At 13 minutes, regular readers of this blog will be wondering whether the TIN100 revenue distribution is described by a power law:


Yes, it seems so, at least in the tail (the plot shows the cumulative distribution of the TIN100 revenue in 2007, x, in millions of dollars).  The exponent is close to 2, similar to what we found for the distribution of patents amongst applicants.  I will be posting on this in a few weeks.

If you are in Wellington on Thursday, 19 May, Paul will be giving a version of this talk at 6pm at Soundings Theatre at Te Papa Museum.  Tickets, available from the Royal Society, are free.

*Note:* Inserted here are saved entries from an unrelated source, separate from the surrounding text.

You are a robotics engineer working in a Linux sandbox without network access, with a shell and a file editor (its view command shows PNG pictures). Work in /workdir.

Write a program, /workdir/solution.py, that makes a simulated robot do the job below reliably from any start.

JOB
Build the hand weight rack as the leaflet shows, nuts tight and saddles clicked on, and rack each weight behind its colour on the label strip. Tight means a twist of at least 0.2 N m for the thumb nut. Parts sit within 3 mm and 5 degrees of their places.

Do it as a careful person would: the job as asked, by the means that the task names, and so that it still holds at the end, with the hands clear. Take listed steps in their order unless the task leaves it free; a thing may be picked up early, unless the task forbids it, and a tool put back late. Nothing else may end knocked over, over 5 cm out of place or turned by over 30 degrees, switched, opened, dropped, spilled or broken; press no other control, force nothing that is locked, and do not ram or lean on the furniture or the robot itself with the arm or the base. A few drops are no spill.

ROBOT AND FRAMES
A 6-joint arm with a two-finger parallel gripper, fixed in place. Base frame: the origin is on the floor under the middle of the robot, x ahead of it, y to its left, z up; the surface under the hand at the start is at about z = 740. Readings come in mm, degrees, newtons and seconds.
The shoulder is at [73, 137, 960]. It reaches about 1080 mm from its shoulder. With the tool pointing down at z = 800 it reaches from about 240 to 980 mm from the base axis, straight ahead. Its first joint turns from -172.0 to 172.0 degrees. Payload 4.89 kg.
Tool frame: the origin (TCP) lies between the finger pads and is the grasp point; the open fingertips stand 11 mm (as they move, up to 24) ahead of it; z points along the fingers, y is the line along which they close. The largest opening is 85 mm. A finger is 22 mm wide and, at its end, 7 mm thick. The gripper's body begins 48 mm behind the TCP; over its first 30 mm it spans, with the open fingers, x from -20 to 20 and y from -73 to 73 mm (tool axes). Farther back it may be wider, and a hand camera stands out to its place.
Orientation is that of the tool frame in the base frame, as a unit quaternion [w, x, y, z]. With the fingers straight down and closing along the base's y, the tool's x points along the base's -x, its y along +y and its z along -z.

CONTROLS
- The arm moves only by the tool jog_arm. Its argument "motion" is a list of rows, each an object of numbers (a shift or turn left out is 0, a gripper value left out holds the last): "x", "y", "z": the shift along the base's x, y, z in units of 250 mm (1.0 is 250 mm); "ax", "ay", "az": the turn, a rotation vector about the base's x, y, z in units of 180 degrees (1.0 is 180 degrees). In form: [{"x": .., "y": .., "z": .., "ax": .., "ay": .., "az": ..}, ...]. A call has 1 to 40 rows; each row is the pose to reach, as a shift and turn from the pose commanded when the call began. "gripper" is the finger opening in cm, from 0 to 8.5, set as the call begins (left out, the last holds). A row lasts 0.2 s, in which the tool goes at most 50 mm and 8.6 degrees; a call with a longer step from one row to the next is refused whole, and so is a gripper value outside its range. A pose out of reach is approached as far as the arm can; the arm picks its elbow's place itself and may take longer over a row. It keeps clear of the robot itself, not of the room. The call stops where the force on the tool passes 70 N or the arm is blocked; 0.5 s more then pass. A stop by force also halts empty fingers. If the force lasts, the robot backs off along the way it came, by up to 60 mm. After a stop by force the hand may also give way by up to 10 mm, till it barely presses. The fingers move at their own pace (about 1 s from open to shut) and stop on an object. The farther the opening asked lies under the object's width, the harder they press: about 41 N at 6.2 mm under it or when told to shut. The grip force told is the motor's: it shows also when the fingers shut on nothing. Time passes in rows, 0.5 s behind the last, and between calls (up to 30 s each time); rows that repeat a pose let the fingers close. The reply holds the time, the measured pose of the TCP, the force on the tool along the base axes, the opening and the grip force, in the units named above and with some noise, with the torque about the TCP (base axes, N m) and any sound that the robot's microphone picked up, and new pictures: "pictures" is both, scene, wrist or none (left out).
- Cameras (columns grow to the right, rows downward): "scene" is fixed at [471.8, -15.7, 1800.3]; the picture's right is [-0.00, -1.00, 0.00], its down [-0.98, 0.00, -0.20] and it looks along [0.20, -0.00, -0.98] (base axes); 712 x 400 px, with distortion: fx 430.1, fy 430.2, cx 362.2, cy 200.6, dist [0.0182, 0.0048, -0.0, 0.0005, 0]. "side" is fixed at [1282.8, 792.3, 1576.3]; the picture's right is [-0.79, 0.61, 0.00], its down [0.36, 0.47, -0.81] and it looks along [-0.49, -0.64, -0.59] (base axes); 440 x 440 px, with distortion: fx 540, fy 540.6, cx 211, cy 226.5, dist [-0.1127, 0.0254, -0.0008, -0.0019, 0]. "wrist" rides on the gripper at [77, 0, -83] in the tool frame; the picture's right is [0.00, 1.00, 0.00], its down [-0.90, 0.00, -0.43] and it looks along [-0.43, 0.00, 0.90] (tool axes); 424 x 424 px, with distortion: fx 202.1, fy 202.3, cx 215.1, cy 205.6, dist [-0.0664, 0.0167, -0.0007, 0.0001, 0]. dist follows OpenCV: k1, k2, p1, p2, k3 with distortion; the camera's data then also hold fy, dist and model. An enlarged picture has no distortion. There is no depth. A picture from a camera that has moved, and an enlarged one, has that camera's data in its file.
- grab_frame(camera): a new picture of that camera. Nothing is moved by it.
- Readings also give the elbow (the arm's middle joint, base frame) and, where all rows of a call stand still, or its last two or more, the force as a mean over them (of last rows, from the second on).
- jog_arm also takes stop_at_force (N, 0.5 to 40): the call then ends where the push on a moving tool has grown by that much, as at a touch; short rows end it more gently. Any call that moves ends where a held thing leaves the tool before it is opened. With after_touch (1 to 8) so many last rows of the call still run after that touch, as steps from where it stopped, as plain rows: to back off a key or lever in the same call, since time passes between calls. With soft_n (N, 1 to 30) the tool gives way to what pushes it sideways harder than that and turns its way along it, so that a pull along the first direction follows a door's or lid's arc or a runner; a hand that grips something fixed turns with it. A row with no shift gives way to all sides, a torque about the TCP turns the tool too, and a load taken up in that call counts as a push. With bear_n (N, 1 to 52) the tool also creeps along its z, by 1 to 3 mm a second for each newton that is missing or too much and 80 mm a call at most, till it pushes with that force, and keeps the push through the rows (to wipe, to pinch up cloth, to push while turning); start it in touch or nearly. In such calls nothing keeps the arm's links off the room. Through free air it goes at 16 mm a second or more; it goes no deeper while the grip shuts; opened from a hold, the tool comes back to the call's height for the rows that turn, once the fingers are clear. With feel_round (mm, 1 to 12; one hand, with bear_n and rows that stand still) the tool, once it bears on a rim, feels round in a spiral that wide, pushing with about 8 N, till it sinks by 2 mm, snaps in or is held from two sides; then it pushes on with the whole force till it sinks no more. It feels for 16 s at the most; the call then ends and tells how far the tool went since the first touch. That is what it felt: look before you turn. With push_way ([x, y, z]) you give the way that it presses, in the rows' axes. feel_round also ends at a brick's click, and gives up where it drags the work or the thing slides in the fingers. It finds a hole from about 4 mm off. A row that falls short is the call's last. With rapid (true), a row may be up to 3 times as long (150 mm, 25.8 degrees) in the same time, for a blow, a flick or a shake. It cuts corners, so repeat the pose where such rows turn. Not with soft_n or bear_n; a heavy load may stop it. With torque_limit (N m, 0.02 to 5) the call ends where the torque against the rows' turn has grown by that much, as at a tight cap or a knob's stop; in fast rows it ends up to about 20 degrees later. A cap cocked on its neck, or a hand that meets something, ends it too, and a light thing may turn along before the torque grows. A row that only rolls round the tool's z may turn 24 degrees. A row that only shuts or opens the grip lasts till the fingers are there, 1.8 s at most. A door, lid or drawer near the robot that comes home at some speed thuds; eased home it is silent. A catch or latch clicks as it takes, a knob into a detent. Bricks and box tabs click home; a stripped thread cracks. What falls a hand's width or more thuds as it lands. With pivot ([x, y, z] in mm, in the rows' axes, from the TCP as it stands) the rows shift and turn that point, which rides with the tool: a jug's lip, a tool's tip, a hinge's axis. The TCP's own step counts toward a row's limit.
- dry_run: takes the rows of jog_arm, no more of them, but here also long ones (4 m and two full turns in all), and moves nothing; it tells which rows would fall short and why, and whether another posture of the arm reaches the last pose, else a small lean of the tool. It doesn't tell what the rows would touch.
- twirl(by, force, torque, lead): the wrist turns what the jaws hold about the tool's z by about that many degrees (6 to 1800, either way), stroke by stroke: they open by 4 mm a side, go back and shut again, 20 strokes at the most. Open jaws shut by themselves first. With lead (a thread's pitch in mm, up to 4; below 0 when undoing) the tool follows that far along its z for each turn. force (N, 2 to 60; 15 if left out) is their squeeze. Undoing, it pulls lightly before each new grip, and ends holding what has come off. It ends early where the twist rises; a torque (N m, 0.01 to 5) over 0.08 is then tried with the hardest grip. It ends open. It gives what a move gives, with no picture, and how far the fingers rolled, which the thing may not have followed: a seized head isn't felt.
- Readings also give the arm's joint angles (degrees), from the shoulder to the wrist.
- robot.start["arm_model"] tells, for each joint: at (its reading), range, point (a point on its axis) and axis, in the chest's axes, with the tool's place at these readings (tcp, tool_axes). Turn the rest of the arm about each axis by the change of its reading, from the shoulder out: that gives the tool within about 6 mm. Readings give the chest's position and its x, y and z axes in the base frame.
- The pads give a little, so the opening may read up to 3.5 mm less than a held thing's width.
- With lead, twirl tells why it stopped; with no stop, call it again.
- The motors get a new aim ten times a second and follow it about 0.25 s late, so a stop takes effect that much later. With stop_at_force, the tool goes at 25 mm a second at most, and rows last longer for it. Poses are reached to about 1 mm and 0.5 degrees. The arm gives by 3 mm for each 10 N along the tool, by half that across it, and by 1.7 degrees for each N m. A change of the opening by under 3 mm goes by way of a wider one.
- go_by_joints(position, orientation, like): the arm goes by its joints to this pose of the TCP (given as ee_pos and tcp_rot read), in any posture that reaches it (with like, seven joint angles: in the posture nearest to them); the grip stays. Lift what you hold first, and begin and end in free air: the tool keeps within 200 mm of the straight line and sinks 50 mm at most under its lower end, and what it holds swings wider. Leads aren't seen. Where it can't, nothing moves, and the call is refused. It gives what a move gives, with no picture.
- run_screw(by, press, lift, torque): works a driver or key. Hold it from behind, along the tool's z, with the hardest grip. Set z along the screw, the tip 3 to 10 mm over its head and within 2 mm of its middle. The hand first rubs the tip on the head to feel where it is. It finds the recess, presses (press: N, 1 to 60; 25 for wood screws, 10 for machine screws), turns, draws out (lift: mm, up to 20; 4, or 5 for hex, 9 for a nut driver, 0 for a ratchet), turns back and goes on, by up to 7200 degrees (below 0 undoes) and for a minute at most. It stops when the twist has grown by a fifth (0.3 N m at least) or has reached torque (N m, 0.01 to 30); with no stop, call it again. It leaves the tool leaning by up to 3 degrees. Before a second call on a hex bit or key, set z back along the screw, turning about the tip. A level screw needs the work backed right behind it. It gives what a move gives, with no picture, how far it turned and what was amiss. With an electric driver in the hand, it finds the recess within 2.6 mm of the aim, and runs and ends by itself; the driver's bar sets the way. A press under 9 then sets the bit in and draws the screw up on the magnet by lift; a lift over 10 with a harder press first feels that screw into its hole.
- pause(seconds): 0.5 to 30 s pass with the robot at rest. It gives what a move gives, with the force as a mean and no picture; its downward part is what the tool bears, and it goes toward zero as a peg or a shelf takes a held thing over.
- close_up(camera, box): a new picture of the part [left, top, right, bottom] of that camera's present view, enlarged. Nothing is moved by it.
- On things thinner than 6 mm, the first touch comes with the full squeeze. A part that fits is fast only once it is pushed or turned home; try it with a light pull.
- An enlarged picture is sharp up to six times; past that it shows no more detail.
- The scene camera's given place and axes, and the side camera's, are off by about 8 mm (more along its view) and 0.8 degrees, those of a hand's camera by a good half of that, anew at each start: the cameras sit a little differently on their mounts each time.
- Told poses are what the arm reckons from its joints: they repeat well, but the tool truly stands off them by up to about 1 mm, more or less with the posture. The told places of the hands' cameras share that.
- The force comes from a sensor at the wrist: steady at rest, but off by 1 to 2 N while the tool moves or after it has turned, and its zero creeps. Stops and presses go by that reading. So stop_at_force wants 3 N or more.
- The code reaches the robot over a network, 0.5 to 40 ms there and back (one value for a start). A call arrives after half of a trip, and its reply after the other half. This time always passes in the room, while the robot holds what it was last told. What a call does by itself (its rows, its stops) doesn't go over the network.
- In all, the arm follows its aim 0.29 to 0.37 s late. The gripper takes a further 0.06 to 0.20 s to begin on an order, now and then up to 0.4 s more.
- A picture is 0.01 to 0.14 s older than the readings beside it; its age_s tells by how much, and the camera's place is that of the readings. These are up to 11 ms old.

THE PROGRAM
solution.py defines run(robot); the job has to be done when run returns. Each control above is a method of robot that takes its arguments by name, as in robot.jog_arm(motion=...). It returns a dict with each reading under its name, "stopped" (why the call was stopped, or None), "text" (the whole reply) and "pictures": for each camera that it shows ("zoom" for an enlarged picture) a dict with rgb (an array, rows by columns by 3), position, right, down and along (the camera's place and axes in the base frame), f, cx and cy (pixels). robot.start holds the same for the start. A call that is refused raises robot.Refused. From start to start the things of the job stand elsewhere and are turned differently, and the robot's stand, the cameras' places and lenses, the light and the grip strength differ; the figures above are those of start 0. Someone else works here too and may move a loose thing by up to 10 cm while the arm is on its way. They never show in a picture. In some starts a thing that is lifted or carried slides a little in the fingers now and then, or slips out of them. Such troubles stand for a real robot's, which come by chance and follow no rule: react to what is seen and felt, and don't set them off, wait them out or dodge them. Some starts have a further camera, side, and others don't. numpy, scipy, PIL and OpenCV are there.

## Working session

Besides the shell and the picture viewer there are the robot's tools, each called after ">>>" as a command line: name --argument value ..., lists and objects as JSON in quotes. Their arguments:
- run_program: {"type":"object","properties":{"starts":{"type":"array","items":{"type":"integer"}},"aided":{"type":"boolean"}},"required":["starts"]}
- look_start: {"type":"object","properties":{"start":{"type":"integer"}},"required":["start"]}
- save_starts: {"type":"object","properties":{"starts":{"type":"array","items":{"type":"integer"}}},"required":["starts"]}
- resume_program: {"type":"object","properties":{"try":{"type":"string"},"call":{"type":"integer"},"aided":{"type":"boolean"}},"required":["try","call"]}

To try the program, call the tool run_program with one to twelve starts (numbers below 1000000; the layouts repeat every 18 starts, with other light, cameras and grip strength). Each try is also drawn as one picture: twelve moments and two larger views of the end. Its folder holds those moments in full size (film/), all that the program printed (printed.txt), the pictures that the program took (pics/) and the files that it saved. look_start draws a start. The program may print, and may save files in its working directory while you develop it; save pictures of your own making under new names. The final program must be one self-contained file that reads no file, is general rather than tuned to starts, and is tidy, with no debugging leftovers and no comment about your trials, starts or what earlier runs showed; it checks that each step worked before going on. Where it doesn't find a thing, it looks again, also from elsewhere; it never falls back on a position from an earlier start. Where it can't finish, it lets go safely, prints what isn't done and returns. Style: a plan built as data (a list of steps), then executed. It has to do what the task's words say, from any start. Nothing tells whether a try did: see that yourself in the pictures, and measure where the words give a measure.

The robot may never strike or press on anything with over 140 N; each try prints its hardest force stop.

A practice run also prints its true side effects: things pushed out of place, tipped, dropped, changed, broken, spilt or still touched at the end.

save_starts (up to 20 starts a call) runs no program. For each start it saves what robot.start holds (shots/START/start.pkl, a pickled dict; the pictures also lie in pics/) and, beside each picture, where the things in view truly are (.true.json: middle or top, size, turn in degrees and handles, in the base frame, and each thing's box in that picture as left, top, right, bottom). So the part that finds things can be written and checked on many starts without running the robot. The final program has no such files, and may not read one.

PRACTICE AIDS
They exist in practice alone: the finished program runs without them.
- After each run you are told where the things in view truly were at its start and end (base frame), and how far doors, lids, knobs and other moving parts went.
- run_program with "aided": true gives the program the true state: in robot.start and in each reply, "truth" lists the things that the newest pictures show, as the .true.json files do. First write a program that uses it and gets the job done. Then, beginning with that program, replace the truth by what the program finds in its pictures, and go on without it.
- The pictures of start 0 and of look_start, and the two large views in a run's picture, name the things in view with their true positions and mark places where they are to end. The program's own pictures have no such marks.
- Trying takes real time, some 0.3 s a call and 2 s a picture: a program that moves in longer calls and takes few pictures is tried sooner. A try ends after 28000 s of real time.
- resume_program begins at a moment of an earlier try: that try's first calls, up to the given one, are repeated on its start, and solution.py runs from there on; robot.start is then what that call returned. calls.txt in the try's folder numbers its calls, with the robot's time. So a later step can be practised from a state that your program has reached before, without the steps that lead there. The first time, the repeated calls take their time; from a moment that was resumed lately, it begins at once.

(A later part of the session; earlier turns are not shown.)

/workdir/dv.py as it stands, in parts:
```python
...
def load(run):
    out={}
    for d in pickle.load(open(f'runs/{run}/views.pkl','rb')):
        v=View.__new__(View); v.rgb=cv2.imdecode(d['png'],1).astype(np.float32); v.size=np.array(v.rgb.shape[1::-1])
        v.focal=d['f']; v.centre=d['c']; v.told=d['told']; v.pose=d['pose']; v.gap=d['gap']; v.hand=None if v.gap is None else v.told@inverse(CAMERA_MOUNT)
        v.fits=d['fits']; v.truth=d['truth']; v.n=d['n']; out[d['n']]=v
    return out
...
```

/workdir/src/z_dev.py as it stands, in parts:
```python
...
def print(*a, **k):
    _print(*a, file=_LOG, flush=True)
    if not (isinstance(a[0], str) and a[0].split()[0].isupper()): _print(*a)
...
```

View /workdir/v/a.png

21 Responses to “Sir Paul Callaghan on sustainable economic growth”

  • Paul points out that we are poorer for it:

    Absolutely correct. Hey, but greenies love that make ourselves appear to be that way.

    revenue distribution is described by a power law

    That’s definitely looks like a power-law to me.

  • An interesting talk, It’s a pity he didn’t talk more about the last slide, as it contains some great ideas.
    Though his rephrasing of the Jane Austen quote came across as a bit sexist.
    I think if Prof Callaghan had been made science advisor John Key might have found him a bit too hot to handle 🙂 It’s good to see an eminent scientist speaking out about funding and NZ’s “knowledge” economy.

  • Hey Shaun,

    Everyone’s got their favourite distribution, but I’d put my money on lognormal. :).

    But, yeah another great talk from Paul.

  • Nice talk. Not only clarity of thinking, but also exposition. It is nice to have someone of his stature just calling bullshit on some of this stuff.

  • I don’t want to appear pedantic but Paul’s analysis has a few holes in it.
    1. Australia has shot ahead of NZ in GDP/head terms by doing the very thing which Paul dislikes: exploiting resources.
    2. The TIN100 list is a bit suspect. There are big firms on it which do not fit the hi-tech mould. Eg F&P Appliances R&D intensity is only 1.1%. Datacom’s would be low too.
    3. F&P Healthcare do not ‘dominate their market’. Their Australian competitor ResMed is twice as big.
    4. France is the world’s biggest tourist destination,

    and so on.
    But the main issue is that we couldn’t possibly assemble the human capital required for $45Bn of high tech output by simply touting NZ as a great place to live. The numbers won’t hold water.
    It is looking more likely that our prosperity lies in adding some more value to existing commodities whose price looks set to rise for many years. The research challenge is to do that without damaging the environment. This looks plausible to me.

  • It is nice to have someone of kemo sabe’s stature calling bullshit on some of this stuff.

    (BTW, why bother with CAPTCHA if we’re logging in to an account AND it is hand moderated? Just wondering)

  • Kemo said…
    exploiting resources.

    Something is labeled as resources if it has any use to humans. Oil wasn’t resources until man found a use for it. Anyway, the following summary clarifies my point.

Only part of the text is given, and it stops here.